Añade igualmente que el estado de deterioro de las condiciones del animal afectado a las 14,30 horas, sólo permitirían una estabilización en la forma realizada por la facultativa veterinaria interviniente, paso que, de haberse trasladado a un centro para la realización de la cirugía, habría de hacerse de idéntica forma ya que en las condiciones observadas el riesgo de muerte en fase anestésica era de alto grado. Por ello concluye que la muerte del caballo se produjo por ser una contingencia posible y/o previsible cuando el animal sufre un cólico de estas características, sin que la resolución quirúrgica hubiera garantizado la recuperación del animal derivado del proceso sobreagudo de deterioro de las condiciones del animal que desembocaron en su muerte en menos de 24 horas de iniciado el proceso cólico.

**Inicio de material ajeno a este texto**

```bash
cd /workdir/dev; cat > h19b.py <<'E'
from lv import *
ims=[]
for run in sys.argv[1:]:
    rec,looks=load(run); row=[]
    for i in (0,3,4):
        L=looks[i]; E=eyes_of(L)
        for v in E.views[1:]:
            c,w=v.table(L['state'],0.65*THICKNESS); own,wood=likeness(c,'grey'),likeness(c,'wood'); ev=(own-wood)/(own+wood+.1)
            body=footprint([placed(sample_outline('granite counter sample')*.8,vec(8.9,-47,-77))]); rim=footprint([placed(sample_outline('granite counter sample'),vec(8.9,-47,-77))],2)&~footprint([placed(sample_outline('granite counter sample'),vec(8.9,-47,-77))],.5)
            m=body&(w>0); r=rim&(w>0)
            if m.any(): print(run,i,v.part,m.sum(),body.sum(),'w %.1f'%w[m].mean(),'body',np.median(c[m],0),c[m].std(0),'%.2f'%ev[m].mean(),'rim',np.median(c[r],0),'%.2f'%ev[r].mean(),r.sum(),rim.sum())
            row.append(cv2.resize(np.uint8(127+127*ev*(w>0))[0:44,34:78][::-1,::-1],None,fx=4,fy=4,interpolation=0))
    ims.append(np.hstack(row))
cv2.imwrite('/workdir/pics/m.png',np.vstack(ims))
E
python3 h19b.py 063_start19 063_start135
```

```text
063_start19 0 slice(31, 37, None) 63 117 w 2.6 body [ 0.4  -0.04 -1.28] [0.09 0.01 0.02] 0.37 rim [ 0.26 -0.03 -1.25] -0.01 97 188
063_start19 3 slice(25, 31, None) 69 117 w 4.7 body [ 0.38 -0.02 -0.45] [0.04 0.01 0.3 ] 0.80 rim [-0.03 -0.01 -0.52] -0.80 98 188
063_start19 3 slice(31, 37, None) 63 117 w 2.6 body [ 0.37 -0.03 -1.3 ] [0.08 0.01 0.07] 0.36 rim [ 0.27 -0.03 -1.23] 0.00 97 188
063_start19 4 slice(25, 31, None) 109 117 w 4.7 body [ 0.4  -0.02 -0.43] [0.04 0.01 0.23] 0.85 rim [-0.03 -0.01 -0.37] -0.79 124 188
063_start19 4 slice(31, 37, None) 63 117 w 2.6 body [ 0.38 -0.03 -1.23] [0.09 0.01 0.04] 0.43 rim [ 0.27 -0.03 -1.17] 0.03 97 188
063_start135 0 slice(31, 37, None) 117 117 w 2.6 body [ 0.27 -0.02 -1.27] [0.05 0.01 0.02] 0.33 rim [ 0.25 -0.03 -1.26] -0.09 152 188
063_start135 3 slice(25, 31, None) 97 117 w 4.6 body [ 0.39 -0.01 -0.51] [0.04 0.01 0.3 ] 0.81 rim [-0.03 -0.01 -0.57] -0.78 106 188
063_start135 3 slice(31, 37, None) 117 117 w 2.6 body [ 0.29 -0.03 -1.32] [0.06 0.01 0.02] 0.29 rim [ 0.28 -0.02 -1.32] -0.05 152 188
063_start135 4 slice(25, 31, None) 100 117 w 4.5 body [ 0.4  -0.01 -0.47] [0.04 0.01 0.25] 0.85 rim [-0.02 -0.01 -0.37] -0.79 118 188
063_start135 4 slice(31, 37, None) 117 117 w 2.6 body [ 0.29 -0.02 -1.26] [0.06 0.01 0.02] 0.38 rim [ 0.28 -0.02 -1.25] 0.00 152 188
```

Dichos extremos fueron ratificados también en la declaración prestada en el acto de juicio, manifestando que, dado el estado de deterioro del animal, el porcentaje de éxito de la intervención quirúrgica era mínimo.
En definitiva, el recurso debe ser desestimado al no haber quedado acreditado que la actuación del demandado hubiera contribuido al resultado de muerte del caballo, no existiendo error alguno en la valoración de la prueba por parte de la juzgadora, ni infracción de normas legales.
Vistos los artículos citados y demás de general y pertinente aplicación,
Fallo
Devuélvanse las actuaciones al Juzgado de procedencia, con certificación de esta sentencia, a los oportunos efectos.
Dese el destino que proceda al depósito que ha constituido la parte recurrente para recurrir en apelación, conforme a lo dispuesto en la DA 15ª de la LOPJ.
Así por esta sentencia, lo pronuncio, mando y firmo.